Heritage preservation of this kind engenders intimacy and empathy, even more so in my case. My aunty Daisy Ivin lived across the road and down the hill from Rouse House. She used to clean for ‘old Mr Terry’ and took my cousins and me along in the early 1960s. The black and white television I saw in the living room is still there.
When Windsor Road was diverted in 2010, the Rouse Hill Estate site of Sydney Living Museums was expanded to include an element of natural heritage in a surviving pocket of Cumberland Plain woodland, a section of the original Windsor Road laid down by Governor Macquarie in 1812 where the area’s first watch-house and a tollhouse were located, and the 1888 Rouse Hill schoolhouse. On rainy weekends I played Monopoly in the classroom with my cousins and the children of the school’s sole teacher.
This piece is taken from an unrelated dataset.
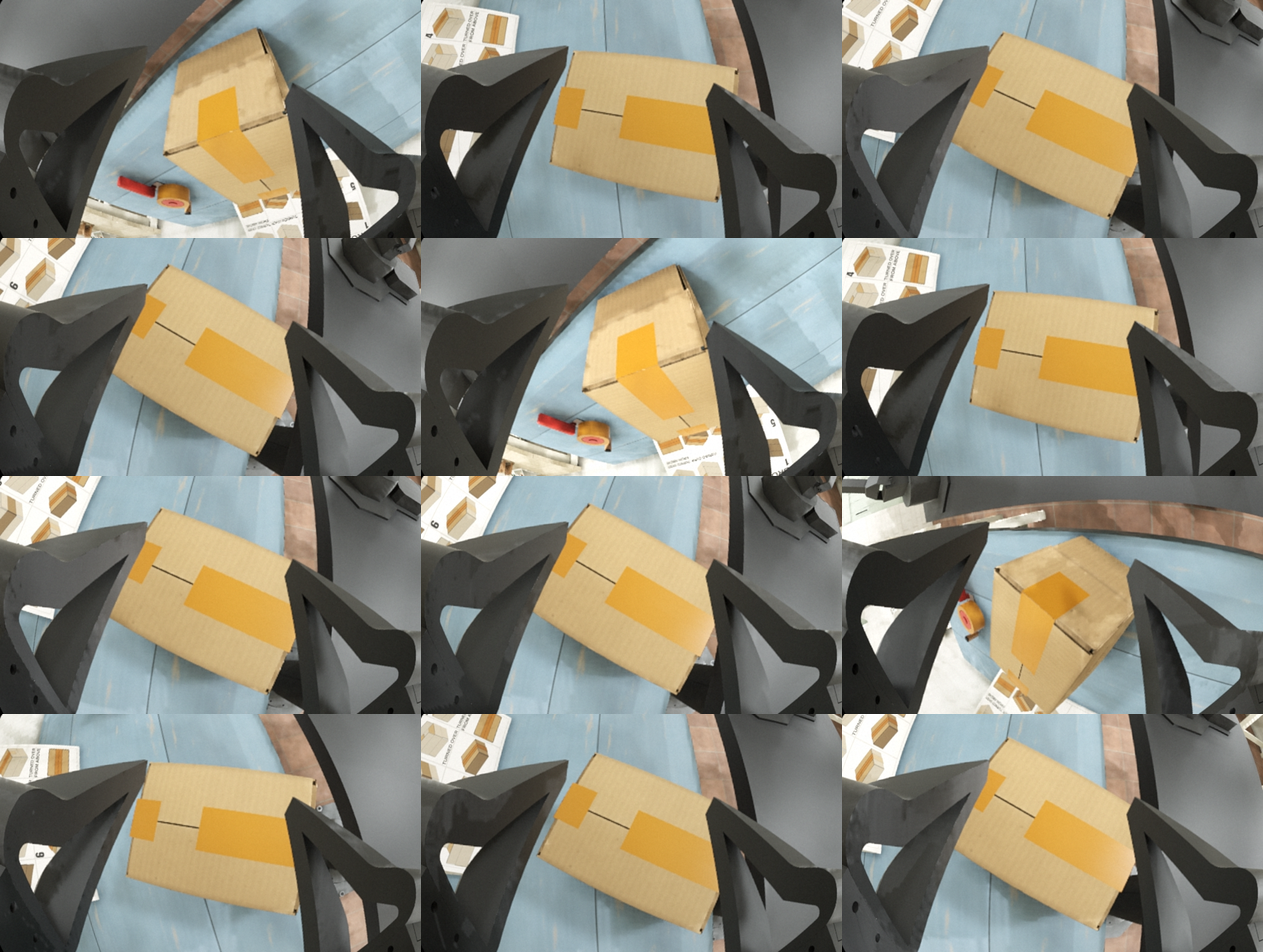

Sydney Living Museums has also developed in partnership with Muru Mittigar at Rouse Hill and built a new freestanding Aboriginal Australian Cultural and Education Centre.
Muru Mittigar has taken up residence at Rouse Hill House & Farm, to facilitate this close working relationship and deliver curriculum-based Aboriginal cultural education programs, teacher training, visitor-orientated cultural programming and curated experiences. This initiative is creating a better understanding of Aboriginal culture in the wider community as visitors learn Darug traditional ways and participate in hands-on experiences such as boomerang throwing, art and the bush tucker investigation and cooking workshops.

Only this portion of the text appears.